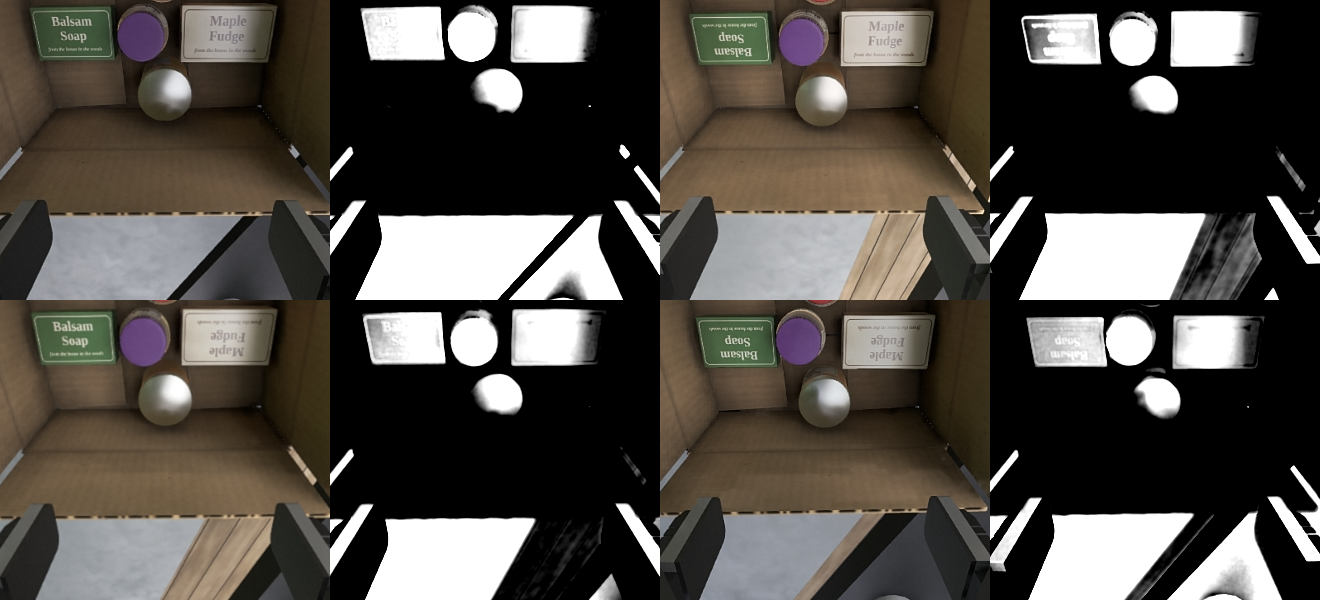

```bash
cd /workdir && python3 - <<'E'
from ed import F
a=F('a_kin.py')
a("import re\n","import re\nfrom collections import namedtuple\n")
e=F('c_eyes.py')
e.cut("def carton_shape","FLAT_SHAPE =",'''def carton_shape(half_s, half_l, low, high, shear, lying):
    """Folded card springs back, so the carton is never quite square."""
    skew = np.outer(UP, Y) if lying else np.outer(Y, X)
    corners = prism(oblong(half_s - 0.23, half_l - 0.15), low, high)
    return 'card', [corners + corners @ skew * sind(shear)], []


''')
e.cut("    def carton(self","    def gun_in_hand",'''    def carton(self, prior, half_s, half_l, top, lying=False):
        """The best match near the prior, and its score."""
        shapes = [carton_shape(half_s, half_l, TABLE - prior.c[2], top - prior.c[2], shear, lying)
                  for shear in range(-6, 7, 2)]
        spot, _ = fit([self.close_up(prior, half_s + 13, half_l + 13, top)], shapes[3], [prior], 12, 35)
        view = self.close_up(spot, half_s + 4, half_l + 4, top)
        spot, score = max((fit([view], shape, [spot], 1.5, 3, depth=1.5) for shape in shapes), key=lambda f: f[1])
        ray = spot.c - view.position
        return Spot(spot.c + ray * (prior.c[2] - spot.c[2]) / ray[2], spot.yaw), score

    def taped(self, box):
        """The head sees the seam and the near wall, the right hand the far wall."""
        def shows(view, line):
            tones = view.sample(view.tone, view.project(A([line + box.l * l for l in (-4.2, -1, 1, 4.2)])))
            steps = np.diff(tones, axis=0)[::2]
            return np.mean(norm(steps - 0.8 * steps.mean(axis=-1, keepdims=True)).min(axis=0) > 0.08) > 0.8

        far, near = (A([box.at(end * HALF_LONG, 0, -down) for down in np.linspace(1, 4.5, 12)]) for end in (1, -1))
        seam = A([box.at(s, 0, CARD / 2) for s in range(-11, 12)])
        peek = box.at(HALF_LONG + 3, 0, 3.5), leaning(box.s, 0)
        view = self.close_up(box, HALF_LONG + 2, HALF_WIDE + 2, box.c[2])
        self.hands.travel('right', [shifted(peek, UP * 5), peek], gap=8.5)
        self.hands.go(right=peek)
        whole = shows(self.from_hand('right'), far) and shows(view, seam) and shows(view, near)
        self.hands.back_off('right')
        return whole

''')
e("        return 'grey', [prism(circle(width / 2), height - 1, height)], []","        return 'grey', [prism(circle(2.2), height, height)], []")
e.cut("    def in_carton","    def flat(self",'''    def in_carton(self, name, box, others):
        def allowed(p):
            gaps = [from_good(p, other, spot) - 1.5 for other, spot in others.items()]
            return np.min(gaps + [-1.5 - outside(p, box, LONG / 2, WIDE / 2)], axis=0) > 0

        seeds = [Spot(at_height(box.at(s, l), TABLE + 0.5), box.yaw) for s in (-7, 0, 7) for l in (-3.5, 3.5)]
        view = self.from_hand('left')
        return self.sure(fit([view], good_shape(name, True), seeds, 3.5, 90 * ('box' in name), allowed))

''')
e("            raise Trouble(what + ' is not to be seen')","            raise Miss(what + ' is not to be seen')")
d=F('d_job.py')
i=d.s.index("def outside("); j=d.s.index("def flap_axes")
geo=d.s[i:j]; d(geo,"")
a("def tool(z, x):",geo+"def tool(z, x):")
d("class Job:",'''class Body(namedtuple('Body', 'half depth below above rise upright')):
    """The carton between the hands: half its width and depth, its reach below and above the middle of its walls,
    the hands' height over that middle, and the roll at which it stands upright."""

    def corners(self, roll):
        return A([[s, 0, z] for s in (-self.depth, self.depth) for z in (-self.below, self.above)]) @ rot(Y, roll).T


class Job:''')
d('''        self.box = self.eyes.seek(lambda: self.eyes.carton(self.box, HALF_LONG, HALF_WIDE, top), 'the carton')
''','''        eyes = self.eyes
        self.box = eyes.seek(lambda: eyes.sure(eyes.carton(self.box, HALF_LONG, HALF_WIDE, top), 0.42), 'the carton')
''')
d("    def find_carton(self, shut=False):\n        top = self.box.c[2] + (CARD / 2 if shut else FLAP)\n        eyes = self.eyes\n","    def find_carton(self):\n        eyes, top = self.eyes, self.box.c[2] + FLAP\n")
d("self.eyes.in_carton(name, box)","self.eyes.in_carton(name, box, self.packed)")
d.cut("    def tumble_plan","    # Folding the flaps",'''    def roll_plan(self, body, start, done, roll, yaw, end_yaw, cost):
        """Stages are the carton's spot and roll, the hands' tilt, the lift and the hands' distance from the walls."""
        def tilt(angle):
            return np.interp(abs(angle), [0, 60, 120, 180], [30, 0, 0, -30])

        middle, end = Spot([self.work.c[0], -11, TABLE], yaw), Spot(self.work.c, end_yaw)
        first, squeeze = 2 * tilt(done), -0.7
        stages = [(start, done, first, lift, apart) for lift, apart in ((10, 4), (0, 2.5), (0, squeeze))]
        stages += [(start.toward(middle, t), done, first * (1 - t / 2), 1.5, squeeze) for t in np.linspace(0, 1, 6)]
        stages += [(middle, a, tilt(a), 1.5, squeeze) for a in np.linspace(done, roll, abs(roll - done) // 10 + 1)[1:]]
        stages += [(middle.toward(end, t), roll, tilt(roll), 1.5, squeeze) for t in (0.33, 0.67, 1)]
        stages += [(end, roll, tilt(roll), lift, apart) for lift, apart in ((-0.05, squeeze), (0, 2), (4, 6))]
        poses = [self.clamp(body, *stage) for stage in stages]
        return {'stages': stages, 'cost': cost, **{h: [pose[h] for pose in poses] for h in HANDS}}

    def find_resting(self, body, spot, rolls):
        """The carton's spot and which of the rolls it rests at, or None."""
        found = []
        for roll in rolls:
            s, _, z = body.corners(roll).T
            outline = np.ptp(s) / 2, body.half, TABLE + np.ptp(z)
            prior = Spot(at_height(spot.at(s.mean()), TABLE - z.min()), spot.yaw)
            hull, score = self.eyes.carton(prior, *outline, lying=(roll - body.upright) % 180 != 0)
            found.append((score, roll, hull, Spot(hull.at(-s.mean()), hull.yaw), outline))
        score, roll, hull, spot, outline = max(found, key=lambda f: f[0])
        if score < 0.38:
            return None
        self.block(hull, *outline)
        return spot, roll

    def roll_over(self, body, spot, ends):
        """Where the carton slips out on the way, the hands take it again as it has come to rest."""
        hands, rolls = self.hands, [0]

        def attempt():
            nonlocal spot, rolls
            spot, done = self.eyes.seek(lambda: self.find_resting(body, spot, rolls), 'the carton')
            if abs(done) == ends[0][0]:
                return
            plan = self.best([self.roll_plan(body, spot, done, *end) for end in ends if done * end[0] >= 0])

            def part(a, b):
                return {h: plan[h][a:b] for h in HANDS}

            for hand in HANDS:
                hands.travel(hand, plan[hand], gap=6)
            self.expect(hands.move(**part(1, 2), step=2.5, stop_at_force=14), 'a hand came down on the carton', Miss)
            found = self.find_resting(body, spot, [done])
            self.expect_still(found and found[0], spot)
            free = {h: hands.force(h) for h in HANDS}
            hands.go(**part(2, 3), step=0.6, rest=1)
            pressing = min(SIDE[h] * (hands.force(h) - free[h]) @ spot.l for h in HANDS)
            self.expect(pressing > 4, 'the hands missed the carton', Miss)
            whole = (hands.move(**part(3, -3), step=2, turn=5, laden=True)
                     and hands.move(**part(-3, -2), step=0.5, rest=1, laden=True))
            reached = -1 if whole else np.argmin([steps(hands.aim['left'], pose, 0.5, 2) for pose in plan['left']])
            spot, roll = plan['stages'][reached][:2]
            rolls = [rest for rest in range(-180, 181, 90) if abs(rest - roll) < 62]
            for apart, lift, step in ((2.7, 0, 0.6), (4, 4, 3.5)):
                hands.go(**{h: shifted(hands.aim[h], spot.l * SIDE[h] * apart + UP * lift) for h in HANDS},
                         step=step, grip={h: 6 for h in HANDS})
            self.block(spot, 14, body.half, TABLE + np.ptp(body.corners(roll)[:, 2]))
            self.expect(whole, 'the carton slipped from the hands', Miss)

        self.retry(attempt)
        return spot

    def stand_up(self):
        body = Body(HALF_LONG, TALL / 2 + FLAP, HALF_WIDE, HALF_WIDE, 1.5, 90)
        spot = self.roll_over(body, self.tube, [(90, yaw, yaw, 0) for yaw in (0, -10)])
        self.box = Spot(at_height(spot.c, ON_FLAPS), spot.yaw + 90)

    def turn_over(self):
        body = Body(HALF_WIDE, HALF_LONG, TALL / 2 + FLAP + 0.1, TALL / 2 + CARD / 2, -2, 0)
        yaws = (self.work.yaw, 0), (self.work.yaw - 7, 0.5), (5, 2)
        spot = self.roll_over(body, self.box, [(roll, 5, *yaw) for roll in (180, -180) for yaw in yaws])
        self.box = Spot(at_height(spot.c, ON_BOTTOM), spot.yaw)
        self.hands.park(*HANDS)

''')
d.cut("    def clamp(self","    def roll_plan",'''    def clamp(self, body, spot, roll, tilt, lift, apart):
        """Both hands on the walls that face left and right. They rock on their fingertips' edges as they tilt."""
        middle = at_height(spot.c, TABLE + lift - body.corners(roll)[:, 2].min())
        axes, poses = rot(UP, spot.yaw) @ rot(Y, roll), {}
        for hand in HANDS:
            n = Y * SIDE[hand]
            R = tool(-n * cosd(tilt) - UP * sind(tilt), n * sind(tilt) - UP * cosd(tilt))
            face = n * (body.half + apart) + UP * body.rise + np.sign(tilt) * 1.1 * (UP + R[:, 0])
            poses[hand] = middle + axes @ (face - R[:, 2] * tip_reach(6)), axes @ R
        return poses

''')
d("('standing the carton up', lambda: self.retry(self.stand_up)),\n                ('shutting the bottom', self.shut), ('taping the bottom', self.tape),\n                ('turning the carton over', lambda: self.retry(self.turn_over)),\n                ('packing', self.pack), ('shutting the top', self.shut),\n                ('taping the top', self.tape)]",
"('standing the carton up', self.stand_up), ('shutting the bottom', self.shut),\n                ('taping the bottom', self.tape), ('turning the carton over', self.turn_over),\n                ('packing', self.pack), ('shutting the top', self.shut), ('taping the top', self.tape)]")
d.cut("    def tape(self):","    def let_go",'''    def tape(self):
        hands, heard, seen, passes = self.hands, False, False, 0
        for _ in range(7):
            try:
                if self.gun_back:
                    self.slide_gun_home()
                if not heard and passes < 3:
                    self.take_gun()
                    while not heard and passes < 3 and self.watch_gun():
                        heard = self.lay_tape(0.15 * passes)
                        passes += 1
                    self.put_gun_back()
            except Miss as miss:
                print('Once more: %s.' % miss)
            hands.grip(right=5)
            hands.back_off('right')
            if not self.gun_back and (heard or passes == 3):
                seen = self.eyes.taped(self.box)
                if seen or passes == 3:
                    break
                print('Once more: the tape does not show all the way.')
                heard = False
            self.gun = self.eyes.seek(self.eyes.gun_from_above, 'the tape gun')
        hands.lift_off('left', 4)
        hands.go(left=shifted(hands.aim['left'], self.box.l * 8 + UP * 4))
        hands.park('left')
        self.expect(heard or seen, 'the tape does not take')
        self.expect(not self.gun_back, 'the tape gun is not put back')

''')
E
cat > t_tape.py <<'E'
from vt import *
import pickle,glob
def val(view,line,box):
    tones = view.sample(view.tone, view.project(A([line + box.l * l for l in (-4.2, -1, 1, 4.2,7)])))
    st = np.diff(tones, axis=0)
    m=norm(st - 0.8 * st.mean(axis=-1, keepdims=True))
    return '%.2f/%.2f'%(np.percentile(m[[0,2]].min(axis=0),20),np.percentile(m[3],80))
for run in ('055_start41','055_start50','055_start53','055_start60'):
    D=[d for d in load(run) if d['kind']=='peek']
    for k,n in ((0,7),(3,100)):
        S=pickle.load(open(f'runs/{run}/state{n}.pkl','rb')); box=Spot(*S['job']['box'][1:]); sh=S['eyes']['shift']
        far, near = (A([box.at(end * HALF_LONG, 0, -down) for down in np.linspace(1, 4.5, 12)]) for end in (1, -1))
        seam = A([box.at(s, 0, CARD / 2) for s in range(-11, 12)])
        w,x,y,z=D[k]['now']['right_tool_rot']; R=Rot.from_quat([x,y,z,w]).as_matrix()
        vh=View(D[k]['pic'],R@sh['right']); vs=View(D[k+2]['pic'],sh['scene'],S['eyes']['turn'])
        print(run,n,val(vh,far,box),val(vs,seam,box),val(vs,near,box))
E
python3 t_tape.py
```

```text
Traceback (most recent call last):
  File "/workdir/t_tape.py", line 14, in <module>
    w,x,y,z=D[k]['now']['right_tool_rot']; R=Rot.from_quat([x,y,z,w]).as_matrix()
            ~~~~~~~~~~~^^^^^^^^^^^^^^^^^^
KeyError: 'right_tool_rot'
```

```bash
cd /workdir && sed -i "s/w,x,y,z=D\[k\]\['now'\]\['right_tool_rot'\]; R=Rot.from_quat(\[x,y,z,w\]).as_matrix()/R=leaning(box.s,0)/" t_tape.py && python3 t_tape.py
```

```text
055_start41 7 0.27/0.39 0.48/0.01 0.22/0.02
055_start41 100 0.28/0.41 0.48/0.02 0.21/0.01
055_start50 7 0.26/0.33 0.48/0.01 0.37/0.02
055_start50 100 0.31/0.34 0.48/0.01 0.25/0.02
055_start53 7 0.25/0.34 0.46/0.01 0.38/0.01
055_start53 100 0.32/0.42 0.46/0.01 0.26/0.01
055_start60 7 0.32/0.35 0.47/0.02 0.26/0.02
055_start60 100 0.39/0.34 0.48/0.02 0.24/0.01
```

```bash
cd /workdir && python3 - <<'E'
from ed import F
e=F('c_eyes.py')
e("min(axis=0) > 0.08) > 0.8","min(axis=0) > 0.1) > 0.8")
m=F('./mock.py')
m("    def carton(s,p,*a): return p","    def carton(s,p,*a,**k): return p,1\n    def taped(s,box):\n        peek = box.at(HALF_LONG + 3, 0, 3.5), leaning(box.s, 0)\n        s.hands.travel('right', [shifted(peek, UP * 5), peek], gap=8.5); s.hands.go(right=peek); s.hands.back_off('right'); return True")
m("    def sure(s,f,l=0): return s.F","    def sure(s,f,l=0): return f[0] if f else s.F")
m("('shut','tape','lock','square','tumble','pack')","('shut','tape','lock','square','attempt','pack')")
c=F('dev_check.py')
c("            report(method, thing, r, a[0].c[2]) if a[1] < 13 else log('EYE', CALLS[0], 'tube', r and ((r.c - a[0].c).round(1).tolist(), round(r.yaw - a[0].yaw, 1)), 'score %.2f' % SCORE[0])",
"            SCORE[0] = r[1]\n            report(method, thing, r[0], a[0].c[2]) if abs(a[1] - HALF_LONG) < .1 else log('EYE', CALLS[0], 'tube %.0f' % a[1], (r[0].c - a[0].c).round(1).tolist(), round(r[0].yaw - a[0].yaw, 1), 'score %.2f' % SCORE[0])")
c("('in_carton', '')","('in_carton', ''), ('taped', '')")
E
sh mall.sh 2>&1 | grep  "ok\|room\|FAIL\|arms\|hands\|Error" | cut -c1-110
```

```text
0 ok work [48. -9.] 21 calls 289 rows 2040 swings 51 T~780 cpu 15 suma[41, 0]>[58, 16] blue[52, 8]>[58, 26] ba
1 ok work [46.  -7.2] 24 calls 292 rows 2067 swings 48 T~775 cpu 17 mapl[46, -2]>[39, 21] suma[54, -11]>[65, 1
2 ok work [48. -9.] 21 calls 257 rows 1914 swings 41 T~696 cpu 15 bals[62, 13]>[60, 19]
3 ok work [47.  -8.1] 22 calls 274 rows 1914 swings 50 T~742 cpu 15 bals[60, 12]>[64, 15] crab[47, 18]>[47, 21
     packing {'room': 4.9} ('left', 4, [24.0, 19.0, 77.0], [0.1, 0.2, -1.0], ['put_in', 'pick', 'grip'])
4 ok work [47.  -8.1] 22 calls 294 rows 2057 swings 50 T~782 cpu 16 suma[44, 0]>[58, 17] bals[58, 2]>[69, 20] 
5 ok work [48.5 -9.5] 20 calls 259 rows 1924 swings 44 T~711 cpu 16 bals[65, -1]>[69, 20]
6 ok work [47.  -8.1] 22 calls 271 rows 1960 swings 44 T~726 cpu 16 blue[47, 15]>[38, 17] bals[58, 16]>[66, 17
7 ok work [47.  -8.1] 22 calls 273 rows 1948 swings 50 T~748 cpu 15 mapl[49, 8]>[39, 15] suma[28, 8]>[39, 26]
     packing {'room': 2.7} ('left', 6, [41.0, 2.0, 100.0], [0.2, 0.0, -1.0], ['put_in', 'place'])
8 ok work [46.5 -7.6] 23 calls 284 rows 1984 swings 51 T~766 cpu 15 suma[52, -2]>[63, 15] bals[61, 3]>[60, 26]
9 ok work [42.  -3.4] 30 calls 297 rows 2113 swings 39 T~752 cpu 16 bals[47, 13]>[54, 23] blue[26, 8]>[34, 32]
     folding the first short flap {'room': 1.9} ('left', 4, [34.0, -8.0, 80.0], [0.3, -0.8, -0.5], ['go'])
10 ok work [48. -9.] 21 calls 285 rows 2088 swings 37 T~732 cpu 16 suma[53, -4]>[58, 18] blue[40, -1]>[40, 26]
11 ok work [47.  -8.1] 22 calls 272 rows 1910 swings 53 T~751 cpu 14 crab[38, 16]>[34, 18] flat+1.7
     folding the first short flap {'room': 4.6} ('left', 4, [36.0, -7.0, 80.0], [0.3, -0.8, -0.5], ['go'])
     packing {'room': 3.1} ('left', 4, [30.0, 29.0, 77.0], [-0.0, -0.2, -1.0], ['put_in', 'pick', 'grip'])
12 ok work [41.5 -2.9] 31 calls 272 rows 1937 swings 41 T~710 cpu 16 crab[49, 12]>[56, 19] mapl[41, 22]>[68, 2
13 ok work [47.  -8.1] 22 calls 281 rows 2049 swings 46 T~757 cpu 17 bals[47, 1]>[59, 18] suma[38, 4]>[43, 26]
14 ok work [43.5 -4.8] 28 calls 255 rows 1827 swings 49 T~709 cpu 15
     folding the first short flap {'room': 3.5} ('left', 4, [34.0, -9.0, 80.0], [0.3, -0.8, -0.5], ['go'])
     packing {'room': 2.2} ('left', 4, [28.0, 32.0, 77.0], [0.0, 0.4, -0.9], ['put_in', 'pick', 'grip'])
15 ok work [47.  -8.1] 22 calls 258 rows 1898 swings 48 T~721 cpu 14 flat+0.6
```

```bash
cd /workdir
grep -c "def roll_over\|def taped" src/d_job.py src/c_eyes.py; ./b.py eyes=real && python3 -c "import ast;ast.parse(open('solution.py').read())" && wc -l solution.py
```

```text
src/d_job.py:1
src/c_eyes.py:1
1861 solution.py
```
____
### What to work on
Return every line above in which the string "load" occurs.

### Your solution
    D=[d for d in load(run) if d['kind']=='peek']
        S=pickle.load(open(f'runs/{run}/state{n}.pkl','rb')); box=Spot(*S['job']['box'][1:]); sh=S['eyes']['shift']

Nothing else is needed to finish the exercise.